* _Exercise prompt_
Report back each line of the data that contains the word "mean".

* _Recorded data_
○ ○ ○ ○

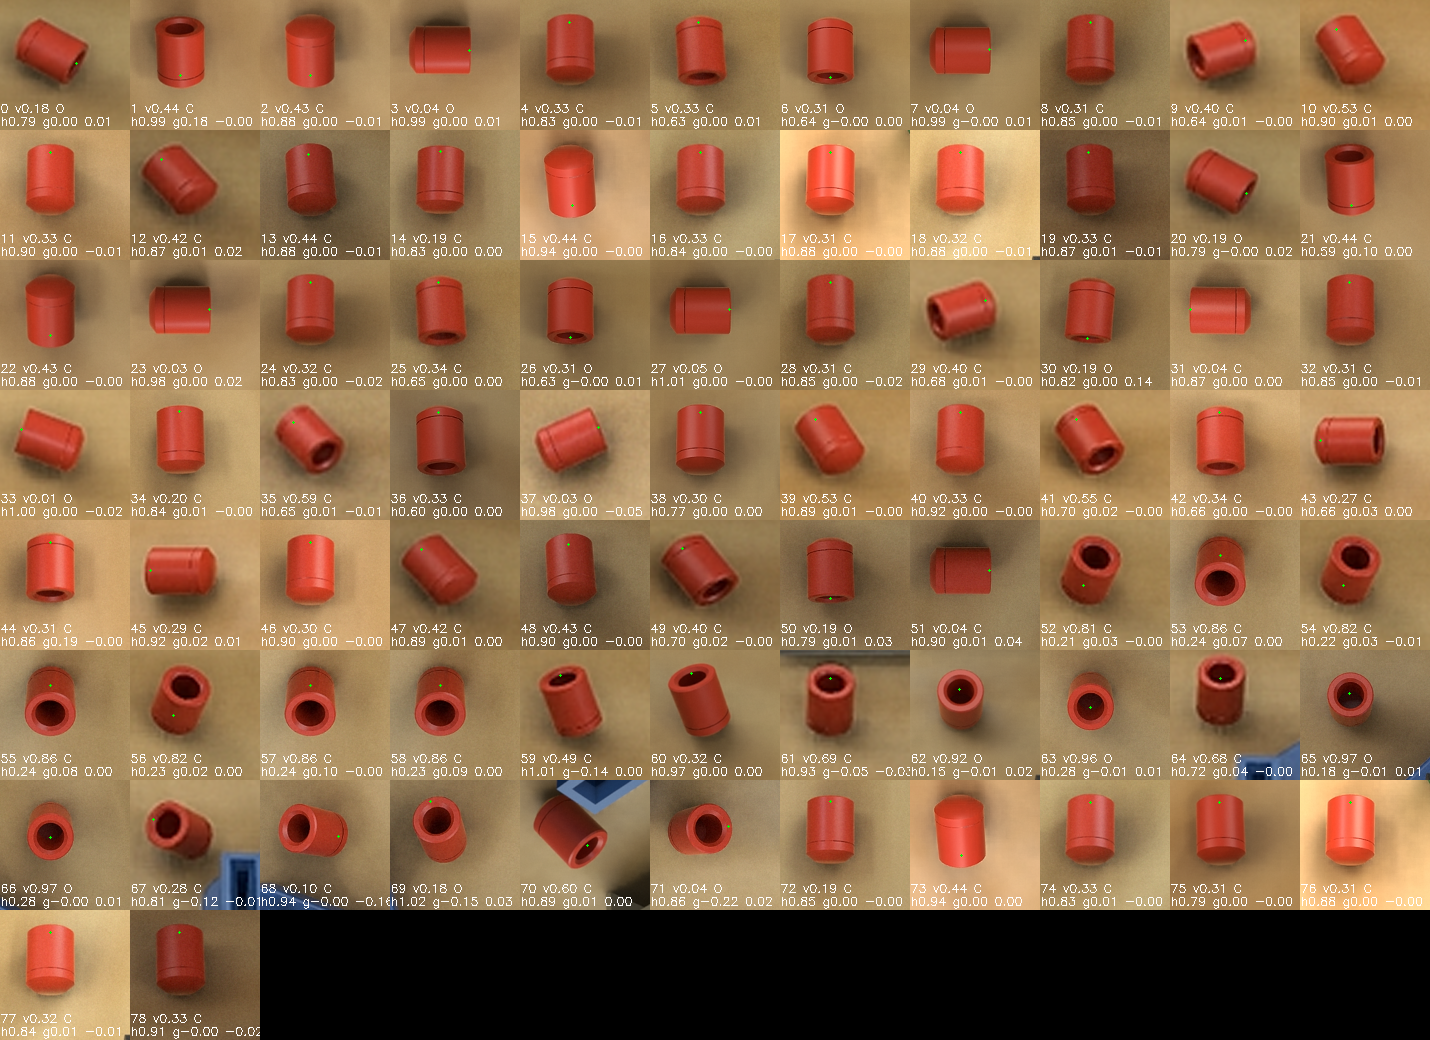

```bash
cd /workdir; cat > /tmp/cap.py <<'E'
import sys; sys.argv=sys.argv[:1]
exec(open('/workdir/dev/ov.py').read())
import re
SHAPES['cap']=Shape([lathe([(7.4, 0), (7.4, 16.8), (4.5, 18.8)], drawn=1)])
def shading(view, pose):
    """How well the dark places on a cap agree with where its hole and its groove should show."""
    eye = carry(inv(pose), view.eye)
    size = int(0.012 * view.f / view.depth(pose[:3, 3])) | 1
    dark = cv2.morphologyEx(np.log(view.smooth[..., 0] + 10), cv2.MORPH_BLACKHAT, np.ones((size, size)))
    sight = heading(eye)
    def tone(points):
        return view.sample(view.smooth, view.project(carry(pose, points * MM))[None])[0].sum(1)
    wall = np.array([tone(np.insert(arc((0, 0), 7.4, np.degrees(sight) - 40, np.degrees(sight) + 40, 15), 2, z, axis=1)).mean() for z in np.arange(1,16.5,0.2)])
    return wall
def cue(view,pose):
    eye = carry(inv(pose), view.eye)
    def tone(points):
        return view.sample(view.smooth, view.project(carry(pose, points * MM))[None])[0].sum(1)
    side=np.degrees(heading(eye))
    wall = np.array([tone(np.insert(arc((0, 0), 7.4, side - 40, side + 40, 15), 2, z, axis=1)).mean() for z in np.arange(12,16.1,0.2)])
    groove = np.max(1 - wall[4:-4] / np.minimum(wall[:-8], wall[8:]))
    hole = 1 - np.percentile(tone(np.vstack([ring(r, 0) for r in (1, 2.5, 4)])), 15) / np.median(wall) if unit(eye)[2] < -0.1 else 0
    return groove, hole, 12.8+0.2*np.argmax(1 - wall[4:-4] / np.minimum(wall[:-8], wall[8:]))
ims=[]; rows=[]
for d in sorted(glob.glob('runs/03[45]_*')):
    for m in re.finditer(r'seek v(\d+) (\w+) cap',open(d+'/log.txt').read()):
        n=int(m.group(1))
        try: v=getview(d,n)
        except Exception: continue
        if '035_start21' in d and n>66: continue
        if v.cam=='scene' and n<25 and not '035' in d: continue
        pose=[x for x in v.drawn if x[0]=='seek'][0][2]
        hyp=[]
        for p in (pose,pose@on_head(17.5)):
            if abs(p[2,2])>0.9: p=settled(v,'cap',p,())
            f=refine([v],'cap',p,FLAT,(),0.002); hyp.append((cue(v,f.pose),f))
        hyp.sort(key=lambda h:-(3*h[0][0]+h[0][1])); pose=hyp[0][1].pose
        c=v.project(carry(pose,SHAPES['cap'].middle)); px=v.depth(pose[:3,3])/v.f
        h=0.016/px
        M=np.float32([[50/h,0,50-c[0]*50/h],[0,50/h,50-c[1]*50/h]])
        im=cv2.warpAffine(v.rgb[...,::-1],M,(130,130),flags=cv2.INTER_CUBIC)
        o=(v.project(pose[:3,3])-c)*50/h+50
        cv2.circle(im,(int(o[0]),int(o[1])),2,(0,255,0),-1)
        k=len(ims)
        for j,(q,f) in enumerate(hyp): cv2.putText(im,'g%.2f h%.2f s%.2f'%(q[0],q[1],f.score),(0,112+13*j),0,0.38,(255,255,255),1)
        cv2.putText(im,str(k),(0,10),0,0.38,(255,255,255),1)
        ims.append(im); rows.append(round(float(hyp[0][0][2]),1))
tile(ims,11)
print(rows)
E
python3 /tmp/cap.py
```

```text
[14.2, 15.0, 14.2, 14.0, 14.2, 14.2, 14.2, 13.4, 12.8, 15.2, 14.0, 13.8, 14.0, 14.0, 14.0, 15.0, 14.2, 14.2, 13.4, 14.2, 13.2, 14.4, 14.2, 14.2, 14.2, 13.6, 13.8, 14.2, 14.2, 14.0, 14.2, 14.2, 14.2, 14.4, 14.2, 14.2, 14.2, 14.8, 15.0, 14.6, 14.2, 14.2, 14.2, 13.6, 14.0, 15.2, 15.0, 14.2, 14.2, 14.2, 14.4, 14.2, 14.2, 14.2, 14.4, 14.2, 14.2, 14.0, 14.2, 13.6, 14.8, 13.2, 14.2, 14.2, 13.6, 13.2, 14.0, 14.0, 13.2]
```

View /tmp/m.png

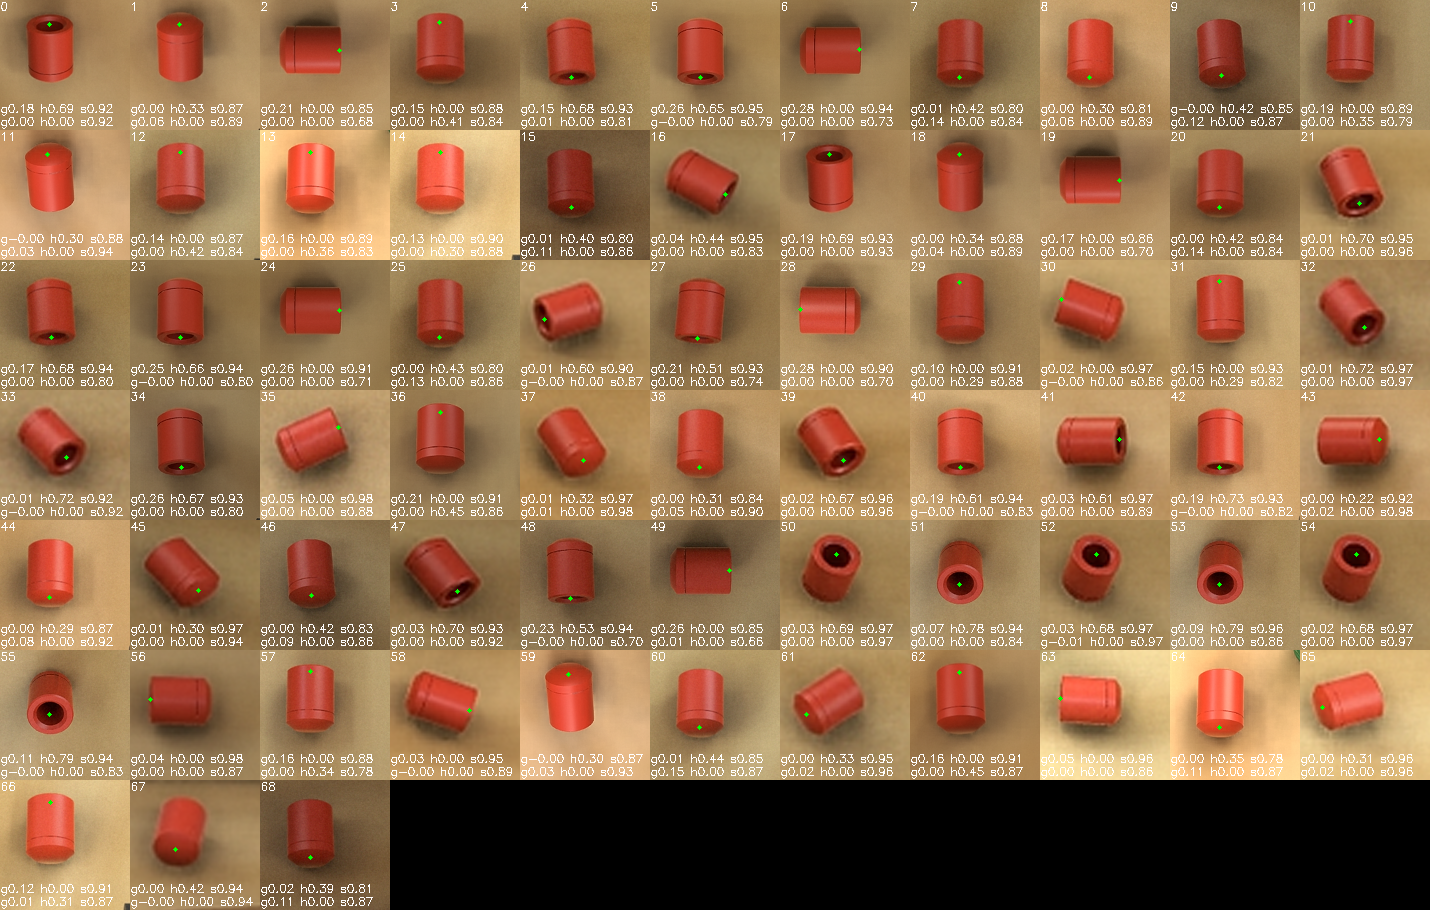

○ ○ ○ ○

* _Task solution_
    wall = np.array([tone(np.insert(arc((0, 0), 7.4, np.degrees(sight) - 40, np.degrees(sight) + 40, 15), 2, z, axis=1)).mean() for z in np.arange(1,16.5,0.2)])
    wall = np.array([tone(np.insert(arc((0, 0), 7.4, side - 40, side + 40, 15), 2, z, axis=1)).mean() for z in np.arange(12,16.1,0.2)])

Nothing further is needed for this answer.